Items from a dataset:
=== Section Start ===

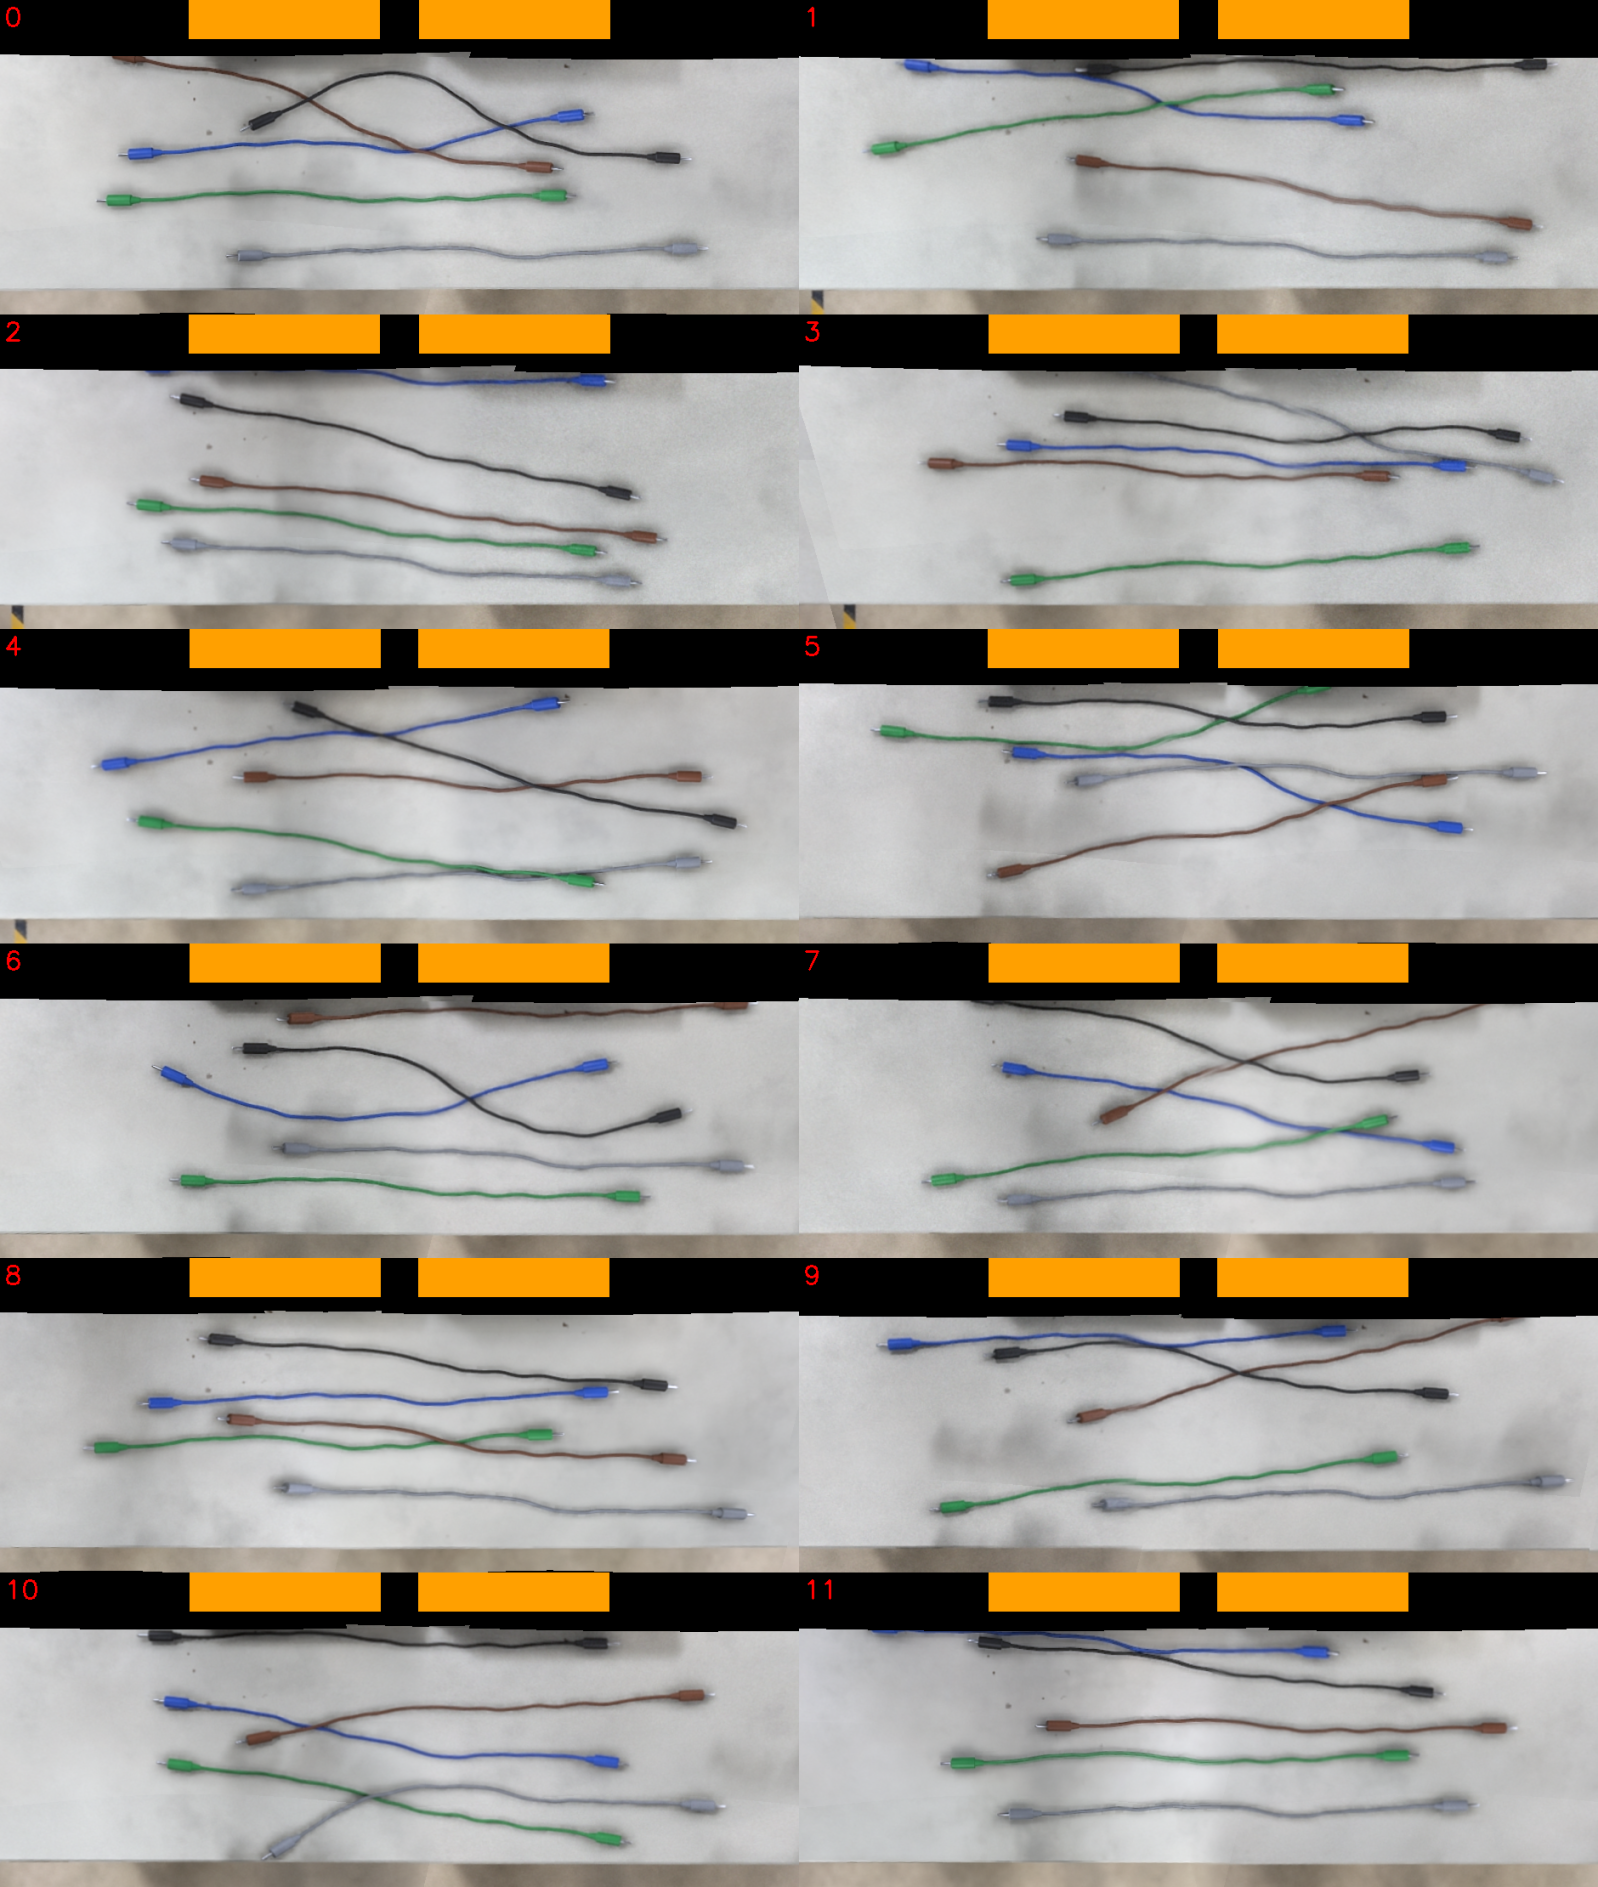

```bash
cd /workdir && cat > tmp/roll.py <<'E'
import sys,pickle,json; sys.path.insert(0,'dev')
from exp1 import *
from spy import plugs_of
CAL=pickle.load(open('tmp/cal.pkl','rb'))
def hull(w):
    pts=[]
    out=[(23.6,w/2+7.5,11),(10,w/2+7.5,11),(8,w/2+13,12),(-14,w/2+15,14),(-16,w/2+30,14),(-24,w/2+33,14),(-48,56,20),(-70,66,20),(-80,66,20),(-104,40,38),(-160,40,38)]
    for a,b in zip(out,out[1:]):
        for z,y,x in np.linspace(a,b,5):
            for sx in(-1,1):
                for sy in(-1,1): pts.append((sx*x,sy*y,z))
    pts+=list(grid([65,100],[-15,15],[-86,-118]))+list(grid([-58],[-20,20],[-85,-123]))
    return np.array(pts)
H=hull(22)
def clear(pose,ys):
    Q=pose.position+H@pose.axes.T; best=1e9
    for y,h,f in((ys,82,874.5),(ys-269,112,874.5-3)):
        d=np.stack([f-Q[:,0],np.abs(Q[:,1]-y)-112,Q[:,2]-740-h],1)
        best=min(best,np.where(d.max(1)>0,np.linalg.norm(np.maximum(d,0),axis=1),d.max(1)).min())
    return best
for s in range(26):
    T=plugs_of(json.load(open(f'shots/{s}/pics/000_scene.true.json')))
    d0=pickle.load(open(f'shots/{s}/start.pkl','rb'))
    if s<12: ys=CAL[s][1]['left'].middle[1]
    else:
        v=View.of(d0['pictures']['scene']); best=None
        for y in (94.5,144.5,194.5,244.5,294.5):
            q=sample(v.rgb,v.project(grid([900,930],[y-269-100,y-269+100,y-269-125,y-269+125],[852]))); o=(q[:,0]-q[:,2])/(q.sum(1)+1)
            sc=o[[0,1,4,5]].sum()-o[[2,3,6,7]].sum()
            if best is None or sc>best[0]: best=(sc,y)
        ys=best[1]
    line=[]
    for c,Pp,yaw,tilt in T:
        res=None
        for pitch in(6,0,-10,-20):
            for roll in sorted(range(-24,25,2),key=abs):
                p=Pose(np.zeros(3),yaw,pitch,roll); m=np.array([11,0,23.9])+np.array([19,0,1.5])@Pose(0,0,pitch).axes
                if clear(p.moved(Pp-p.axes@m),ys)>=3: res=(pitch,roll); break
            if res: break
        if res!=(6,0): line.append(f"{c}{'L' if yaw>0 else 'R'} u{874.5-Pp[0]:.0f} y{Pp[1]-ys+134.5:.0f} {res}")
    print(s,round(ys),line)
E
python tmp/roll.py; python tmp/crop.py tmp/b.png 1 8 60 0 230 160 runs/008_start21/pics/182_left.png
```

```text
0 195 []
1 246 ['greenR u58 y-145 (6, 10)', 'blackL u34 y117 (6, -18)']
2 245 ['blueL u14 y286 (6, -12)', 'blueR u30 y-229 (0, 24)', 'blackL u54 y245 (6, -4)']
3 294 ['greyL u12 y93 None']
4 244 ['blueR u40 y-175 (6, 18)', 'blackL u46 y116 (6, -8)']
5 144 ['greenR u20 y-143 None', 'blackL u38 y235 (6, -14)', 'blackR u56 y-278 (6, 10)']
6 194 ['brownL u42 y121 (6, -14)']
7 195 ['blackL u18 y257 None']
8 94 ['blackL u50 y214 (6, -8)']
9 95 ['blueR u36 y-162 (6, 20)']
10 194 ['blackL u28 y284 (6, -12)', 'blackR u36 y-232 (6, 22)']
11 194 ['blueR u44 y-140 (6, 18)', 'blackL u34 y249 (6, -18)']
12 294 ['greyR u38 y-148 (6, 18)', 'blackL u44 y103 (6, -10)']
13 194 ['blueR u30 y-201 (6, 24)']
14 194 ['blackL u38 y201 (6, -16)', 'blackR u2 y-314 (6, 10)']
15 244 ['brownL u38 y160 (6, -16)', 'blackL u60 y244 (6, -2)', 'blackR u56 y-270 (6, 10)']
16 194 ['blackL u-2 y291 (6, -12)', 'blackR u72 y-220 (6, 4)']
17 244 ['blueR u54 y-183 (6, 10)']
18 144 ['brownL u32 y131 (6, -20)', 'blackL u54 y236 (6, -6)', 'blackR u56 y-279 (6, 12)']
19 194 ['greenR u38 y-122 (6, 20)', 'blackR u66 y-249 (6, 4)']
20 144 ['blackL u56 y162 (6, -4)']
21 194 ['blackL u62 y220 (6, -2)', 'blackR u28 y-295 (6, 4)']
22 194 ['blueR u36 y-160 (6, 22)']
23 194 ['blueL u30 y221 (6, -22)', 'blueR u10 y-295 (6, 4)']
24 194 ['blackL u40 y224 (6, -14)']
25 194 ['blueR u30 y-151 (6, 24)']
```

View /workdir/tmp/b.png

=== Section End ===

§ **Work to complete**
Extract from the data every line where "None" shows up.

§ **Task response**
        v=View.of(d0['pictures']['scene']); best=None
            if best is None or sc>best[0]: best=(sc,y)
        res=None
3 294 ['greyL u12 y93 None']
5 144 ['greenR u20 y-143 None', 'blackL u38 y235 (6, -14)', 'blackR u56 y-278 (6, 10)']
7 195 ['blackL u18 y257 None']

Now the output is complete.